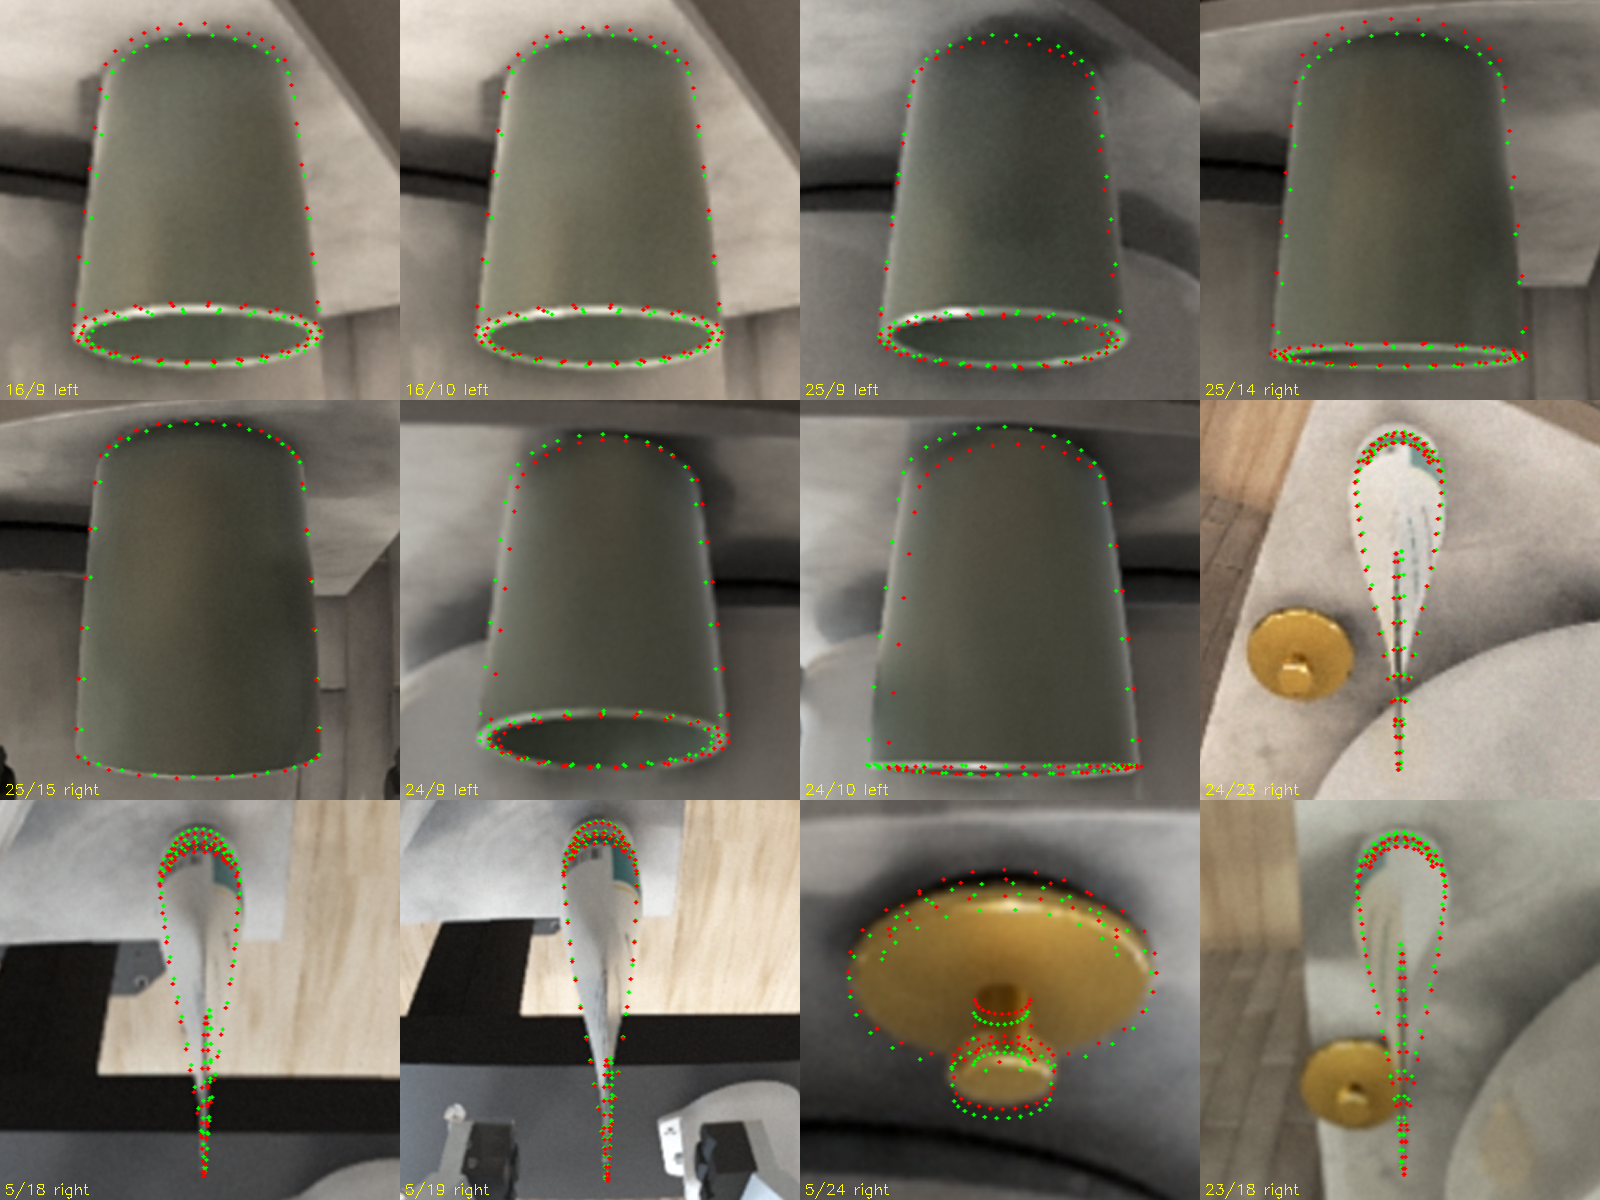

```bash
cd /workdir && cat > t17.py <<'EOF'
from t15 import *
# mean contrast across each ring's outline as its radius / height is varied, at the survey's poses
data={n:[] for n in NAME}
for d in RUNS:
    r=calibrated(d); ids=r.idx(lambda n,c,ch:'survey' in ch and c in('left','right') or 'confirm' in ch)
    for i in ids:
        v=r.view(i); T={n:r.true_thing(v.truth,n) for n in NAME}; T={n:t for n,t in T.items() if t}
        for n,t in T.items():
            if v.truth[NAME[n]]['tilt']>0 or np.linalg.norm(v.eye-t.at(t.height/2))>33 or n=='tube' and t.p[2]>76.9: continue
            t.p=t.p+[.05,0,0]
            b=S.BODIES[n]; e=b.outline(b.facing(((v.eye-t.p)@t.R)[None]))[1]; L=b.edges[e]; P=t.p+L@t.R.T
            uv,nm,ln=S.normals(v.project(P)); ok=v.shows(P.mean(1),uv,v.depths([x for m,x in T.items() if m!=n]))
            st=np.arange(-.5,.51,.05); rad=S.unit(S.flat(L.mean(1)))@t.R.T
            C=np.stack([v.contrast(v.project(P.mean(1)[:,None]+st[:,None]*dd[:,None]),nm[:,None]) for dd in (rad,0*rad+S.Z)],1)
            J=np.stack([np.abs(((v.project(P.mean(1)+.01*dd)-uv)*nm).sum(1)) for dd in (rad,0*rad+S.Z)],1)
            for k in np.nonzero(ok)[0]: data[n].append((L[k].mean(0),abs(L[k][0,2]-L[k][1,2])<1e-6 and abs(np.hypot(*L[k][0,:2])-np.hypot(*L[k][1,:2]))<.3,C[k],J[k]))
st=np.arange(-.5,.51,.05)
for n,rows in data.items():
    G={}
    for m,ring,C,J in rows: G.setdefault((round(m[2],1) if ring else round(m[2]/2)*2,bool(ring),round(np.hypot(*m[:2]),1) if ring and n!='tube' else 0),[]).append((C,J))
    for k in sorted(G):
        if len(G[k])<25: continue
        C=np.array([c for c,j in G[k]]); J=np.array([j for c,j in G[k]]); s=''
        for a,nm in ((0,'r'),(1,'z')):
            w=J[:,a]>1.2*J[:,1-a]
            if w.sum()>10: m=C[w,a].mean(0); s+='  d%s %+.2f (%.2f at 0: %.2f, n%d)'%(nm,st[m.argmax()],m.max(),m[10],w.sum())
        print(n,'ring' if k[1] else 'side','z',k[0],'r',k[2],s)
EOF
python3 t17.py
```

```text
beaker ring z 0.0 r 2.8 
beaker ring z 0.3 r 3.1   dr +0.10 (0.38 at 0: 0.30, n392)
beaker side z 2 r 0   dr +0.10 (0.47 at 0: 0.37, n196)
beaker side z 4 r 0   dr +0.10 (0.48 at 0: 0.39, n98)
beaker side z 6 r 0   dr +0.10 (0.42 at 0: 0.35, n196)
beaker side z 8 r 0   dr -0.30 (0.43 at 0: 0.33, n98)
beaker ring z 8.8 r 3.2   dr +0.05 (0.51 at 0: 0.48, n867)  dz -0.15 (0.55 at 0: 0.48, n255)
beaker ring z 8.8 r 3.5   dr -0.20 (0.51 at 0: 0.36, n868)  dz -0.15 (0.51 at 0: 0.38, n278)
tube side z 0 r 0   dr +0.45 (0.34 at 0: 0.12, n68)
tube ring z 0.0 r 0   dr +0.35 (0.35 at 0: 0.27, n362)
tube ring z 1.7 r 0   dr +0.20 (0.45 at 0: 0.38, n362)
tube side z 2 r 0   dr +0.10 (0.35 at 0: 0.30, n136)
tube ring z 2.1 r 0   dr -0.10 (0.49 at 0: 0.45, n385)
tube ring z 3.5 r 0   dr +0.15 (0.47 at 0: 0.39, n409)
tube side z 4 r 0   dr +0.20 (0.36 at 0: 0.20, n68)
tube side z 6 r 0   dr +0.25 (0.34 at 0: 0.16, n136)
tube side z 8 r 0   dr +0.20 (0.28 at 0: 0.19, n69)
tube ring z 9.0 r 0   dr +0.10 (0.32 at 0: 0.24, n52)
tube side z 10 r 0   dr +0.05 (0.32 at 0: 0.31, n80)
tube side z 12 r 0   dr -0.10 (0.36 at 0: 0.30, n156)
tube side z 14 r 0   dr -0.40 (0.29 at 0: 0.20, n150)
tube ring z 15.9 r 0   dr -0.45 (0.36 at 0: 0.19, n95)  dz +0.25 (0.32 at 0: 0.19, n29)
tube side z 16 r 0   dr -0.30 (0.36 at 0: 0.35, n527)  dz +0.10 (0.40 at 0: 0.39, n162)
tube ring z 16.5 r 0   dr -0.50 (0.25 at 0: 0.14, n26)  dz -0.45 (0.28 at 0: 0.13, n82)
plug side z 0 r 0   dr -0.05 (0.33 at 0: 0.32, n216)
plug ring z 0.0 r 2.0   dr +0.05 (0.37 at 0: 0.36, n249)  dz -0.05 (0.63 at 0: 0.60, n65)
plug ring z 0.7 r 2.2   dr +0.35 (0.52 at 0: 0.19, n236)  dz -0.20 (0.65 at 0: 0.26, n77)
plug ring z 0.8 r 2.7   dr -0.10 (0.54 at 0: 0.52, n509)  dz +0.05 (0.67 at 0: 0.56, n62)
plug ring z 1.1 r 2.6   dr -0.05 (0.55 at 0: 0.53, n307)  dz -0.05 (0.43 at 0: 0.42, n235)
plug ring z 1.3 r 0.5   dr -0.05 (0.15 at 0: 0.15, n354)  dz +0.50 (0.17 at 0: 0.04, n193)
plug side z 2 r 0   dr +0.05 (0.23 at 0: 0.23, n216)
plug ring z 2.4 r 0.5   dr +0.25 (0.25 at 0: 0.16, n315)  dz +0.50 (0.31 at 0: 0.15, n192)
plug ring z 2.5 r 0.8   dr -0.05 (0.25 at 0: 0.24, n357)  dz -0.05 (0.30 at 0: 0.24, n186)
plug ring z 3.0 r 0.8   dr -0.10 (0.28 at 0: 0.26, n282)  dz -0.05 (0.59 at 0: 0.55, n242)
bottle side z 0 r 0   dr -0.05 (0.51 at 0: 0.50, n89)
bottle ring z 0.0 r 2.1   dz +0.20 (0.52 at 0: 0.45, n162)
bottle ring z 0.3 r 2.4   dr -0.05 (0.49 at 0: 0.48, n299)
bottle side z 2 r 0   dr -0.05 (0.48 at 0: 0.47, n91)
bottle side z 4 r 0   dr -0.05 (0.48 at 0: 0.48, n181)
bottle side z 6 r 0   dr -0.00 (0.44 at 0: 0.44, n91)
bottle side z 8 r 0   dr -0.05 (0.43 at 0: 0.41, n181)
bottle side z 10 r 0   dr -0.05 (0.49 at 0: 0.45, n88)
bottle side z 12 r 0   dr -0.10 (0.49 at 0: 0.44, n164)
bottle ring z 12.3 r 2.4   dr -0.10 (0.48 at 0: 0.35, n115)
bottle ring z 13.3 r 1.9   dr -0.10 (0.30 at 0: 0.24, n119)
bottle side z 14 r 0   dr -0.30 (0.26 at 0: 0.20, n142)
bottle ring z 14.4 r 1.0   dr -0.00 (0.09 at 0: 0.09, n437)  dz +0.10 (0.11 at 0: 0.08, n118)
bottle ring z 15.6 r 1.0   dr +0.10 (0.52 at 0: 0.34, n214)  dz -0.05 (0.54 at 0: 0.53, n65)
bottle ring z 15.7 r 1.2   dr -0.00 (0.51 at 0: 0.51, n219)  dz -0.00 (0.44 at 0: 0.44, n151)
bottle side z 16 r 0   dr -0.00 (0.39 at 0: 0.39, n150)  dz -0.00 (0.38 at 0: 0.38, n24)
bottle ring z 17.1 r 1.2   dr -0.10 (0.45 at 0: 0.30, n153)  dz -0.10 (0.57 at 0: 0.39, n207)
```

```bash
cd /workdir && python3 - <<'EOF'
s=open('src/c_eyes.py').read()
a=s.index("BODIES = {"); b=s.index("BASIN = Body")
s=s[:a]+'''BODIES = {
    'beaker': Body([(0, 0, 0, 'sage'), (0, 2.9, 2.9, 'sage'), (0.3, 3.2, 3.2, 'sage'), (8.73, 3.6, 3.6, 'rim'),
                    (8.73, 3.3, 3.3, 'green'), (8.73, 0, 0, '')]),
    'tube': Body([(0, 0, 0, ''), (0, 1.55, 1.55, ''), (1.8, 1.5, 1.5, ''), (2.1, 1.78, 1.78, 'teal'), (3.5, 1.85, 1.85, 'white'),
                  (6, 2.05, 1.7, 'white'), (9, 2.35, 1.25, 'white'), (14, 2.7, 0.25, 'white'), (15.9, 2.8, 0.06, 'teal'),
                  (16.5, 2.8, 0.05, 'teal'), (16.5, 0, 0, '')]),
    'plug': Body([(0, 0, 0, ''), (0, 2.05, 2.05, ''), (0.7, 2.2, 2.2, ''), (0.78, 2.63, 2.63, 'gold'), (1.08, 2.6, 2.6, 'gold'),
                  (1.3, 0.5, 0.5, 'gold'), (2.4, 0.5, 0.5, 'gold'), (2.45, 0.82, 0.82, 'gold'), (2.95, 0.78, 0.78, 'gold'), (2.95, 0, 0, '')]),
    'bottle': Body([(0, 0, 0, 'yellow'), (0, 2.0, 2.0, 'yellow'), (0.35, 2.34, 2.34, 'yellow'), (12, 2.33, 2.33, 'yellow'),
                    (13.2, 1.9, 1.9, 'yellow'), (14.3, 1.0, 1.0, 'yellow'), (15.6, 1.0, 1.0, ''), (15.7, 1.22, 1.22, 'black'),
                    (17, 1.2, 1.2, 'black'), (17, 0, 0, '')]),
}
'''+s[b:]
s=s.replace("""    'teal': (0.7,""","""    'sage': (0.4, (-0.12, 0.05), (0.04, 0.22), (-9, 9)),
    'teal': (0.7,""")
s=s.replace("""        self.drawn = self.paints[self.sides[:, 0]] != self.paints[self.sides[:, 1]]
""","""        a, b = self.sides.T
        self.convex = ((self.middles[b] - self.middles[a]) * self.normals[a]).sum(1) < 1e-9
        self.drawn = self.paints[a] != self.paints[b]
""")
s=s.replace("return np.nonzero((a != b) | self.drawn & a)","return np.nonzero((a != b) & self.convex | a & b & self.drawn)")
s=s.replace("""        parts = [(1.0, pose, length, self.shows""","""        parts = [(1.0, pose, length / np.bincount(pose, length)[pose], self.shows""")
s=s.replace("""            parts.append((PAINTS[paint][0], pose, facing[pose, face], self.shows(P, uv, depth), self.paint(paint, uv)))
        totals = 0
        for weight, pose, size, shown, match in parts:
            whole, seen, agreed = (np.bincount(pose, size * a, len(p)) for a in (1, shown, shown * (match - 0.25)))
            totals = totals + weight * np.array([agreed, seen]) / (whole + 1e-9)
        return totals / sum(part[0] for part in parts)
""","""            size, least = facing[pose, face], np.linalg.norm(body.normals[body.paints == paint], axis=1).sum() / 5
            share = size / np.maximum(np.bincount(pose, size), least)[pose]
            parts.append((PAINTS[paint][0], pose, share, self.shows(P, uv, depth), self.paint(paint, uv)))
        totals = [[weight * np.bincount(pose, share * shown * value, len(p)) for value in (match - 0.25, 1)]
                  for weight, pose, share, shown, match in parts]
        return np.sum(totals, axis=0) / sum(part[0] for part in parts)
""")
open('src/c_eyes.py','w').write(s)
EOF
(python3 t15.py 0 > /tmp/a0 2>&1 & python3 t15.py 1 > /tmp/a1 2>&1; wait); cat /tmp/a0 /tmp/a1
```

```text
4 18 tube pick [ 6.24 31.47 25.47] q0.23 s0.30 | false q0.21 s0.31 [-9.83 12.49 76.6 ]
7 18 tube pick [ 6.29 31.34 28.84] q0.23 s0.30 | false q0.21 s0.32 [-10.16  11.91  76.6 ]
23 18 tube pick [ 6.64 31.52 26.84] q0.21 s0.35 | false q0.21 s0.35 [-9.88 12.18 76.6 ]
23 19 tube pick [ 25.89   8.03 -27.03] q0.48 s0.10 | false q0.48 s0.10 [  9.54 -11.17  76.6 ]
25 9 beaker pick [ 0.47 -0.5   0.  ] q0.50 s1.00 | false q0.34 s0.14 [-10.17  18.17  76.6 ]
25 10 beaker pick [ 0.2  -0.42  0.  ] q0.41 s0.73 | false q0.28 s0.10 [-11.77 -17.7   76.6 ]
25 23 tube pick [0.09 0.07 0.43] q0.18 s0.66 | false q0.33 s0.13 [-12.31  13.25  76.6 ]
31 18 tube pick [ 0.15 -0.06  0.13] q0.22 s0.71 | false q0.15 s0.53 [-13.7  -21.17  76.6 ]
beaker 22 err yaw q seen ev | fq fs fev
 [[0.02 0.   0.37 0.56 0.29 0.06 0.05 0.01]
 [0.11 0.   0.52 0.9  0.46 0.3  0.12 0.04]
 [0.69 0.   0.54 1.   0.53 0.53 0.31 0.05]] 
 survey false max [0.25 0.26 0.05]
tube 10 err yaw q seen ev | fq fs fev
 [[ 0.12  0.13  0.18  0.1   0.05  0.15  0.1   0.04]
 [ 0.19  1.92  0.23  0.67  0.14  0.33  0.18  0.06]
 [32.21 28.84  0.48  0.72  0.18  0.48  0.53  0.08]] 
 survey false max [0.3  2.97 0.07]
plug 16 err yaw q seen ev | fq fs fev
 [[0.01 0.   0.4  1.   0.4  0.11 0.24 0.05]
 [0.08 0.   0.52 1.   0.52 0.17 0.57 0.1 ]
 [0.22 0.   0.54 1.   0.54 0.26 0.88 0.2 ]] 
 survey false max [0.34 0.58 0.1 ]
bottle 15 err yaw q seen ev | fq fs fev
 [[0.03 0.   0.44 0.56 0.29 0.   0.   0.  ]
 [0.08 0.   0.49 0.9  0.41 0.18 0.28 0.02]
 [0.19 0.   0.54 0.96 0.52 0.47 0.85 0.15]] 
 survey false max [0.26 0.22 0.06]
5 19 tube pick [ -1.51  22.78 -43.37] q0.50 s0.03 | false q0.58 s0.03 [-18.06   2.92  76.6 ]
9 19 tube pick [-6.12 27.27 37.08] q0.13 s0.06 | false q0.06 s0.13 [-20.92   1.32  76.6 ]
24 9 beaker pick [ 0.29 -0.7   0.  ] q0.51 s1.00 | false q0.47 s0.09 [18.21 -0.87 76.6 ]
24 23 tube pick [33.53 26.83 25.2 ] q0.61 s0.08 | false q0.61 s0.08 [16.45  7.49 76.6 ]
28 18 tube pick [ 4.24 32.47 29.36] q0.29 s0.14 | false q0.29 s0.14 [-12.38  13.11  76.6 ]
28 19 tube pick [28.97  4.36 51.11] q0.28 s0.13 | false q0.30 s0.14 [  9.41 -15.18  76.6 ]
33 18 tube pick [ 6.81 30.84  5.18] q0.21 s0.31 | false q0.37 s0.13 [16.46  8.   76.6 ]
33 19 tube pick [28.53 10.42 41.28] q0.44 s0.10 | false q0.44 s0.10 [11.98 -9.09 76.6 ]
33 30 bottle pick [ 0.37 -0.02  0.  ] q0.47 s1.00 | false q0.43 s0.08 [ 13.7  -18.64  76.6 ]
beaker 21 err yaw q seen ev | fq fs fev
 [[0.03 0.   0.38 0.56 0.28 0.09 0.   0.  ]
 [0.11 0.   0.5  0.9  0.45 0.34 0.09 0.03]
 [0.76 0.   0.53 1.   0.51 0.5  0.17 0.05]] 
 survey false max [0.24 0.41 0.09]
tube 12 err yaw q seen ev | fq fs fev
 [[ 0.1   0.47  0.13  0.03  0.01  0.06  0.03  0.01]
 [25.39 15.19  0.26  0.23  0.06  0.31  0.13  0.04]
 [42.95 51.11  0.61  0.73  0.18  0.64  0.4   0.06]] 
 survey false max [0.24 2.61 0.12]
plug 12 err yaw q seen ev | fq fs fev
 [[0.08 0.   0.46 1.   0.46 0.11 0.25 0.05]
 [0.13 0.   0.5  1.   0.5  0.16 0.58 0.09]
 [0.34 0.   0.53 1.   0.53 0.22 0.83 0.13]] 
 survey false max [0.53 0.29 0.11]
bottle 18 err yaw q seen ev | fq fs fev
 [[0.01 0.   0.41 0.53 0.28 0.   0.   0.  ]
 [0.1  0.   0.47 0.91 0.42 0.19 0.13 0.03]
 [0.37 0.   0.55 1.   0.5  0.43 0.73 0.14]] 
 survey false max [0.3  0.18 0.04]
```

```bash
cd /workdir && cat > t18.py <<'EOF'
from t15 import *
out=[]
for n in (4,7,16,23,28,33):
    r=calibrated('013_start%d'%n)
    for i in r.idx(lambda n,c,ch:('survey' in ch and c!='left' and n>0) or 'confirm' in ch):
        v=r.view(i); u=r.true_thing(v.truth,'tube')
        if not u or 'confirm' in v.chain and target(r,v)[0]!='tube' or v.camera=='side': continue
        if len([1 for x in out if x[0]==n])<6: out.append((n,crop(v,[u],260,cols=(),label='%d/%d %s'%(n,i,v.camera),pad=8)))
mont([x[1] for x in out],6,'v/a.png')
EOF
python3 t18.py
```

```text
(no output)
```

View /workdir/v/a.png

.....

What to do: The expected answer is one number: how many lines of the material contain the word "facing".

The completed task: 3